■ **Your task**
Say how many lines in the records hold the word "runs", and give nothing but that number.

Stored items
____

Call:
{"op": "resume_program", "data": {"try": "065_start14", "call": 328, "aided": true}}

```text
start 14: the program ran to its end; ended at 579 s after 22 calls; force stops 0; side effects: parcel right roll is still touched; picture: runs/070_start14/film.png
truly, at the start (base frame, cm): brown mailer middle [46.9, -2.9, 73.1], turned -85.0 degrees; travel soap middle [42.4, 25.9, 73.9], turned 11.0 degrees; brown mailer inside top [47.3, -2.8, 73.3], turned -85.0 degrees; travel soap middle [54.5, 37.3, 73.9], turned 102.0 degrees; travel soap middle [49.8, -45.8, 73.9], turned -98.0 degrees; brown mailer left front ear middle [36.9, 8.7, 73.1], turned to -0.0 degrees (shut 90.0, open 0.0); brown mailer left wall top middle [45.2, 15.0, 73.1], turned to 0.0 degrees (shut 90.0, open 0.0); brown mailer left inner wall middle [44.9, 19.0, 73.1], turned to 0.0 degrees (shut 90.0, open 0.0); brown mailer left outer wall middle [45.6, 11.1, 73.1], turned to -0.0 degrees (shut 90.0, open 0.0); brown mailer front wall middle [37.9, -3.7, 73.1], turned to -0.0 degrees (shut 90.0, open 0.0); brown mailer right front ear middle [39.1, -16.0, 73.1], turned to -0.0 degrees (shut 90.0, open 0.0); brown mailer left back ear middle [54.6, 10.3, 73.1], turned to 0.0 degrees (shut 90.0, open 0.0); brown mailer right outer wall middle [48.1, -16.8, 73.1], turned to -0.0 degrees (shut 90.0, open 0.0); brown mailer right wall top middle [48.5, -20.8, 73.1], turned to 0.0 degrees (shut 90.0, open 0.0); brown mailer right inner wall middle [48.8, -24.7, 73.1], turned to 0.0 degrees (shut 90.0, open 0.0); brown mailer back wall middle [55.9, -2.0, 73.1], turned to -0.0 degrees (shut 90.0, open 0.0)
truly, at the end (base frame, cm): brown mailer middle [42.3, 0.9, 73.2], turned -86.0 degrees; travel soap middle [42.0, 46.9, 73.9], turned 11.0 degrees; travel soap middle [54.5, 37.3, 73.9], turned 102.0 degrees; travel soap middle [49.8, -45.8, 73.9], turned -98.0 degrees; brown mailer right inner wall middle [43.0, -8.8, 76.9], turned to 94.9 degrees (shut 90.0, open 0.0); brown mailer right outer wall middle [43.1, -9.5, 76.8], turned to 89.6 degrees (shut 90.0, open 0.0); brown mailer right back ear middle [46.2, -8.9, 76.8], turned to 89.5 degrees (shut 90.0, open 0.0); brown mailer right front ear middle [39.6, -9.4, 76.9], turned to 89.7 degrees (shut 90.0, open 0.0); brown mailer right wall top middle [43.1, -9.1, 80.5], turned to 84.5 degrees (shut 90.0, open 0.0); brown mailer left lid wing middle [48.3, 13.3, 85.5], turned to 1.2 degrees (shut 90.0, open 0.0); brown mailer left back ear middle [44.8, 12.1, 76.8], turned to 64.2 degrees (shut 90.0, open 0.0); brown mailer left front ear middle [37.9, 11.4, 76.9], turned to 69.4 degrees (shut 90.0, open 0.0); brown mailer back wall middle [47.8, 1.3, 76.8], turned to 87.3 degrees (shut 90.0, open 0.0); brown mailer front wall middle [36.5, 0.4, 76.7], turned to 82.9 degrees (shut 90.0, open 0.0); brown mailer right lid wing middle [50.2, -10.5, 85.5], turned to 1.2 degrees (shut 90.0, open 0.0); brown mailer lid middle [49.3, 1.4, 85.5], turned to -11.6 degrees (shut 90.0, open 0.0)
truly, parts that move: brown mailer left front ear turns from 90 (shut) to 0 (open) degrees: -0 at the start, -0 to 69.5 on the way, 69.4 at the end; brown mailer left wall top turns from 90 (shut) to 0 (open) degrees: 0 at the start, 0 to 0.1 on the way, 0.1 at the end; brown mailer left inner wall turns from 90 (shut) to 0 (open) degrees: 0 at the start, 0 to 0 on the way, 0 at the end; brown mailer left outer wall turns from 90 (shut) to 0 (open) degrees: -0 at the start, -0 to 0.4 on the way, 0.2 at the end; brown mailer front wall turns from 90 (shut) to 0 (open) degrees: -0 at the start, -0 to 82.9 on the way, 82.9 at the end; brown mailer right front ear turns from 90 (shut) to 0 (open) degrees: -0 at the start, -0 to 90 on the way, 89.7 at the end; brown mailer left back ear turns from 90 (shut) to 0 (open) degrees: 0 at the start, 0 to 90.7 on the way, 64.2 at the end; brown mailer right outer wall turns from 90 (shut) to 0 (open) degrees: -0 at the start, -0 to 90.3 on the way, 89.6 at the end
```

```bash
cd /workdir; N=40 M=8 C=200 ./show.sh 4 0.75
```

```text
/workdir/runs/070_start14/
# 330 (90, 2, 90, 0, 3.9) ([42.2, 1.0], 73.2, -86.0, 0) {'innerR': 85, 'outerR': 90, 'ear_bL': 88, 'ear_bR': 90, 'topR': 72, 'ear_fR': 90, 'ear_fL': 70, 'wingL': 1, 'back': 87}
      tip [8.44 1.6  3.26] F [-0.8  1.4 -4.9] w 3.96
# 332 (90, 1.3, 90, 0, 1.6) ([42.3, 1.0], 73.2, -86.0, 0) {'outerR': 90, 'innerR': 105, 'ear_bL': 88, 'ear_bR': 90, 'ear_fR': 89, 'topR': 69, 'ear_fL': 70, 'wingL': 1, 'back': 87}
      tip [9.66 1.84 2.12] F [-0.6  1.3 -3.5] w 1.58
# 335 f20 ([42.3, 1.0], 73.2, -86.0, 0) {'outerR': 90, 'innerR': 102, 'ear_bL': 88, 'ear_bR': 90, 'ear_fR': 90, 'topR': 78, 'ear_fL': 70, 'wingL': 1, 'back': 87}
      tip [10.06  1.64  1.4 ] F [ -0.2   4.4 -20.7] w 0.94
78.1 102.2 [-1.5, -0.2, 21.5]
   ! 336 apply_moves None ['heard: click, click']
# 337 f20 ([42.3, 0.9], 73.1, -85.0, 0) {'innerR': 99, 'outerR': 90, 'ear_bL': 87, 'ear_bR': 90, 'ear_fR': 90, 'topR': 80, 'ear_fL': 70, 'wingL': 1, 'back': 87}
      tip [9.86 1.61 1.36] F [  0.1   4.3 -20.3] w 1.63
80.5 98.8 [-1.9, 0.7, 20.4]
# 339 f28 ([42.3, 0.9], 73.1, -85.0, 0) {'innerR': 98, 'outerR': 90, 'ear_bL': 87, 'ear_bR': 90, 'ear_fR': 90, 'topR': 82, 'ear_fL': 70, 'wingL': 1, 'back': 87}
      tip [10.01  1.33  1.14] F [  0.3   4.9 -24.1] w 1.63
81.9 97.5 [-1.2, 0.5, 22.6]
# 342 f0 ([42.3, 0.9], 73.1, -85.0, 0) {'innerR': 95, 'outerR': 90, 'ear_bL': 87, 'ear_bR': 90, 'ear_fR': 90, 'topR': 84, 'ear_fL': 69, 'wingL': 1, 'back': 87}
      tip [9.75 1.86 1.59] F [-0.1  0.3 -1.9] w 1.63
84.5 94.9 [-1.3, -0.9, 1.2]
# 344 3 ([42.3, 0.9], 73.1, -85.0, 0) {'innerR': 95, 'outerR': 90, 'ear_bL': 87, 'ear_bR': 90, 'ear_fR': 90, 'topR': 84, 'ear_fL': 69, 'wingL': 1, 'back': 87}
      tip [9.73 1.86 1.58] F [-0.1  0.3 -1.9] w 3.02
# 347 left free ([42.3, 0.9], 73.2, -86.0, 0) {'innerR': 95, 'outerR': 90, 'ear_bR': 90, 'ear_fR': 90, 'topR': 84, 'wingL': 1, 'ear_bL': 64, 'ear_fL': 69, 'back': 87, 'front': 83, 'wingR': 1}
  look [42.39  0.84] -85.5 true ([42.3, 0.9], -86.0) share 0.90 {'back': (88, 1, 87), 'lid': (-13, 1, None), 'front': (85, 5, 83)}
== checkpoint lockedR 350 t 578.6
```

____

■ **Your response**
2